In comparison to a conventionally designed magnetic resonance system, in the inventive embodiment of the magnetic resonance system the space that is available to a patient 17 situated on a patient bed 16 can be maintained without modification. At the same time the inner diameter d of the gradient system 2 can be reduced by approximately 5 to 10% without impairing the quality of the radio-frequency field of the whole-body coil 4. Nevertheless, the inventively designed magnetic resonance system can be produced simply and cost-effectively.
Although modifications and changes may be suggested by those skilled in the art, it is the intention of the inventors to embody within the patent warranted hereon all changes and modifications as reasonably and properly come within the scope of their contribution to the art.

Claims

1. A magnetic resonance system comprising:

a basic magnet system that annularly surrounds an examination volume;

a gradient coil system disposed radially within the basic magnet system;

a radio-frequency shield disposed radially within the gradient coil system;

a whole-body coil disposed radially within the radio-frequency shield;

said gradient coil system having a circular configuration and thereby defining a gradient coil axis; and

within one complete circumference around said gradient coil system axis, said whole body coil consisting of a first segment and a second segment complementary to the first segment, said first segment encompassing an angular range of more than 180° relative to said gradient coil system axis and said whole body coil having a constant radius of curvature in said first segment and being less curved in said second segment than in said first segment, and said whole body coil being disposed in said gradient system making a radio-frequency field return in a center of said first segment and a radio-frequency field return in the center of the second segment substantially equal.
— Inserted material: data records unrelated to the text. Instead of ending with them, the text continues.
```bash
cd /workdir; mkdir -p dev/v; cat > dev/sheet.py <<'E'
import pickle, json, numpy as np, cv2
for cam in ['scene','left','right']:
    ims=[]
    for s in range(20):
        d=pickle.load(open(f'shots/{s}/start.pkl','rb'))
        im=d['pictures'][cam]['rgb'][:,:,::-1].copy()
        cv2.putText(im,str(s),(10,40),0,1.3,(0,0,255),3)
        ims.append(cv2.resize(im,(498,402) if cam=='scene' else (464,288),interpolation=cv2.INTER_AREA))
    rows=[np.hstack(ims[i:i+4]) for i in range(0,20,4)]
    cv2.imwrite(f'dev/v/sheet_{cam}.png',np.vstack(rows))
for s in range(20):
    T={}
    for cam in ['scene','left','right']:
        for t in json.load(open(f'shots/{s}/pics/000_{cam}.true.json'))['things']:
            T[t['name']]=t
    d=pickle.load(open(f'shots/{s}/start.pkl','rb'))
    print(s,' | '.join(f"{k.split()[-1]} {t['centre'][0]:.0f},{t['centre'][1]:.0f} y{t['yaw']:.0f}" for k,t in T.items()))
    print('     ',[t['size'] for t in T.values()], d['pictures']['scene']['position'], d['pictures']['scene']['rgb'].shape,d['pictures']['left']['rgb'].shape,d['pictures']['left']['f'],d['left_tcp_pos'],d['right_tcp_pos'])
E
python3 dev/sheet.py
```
2. A magnetic resonance system as claimed in claim 1 wherein said radio-frequency shield radially abuts an interior of said gradient coil system.

3. A magnetic resonance system as claimed in claim 1 wherein said second segment is a straight segment.

4. A magnetic resonance system as claimed in claim 1 wherein said second segment is circular arced.

5. A magnetic resonance system as claimed in claim 1 wherein said second segment is smoothly curved with a non-constant curvature.

6. A magnetic resonance system as claimed in claim 5 wherein said second segment exhibits a shape selected from the group consisting of an ellipse and an oval.

7. A magnetic resonance system as claimed in claim 5 wherein said first and second segments tangentially abut each other.

8. A magnetic resonance system as claimed in claim 1 wherein said first segment is a shell segment of a cylinder that, in a cross-section perpendicular to the gradient coil system axis, encompasses a circular arc of at least 180°.

9. A magnetic resonance system as claimed in claim 1 wherein said whole body coil comprises end ferrules extending around said gradient coil system axis, and a plurality of antenna rods connected between the end ferrules, said antenna rods being distributed around the gradient coil system axis.

10. A magnetic resonance system as claimed in claim 9 wherein said antenna rods are equidistant from each other with regard to an arc length between neighboring antenna rods along said first and second segments.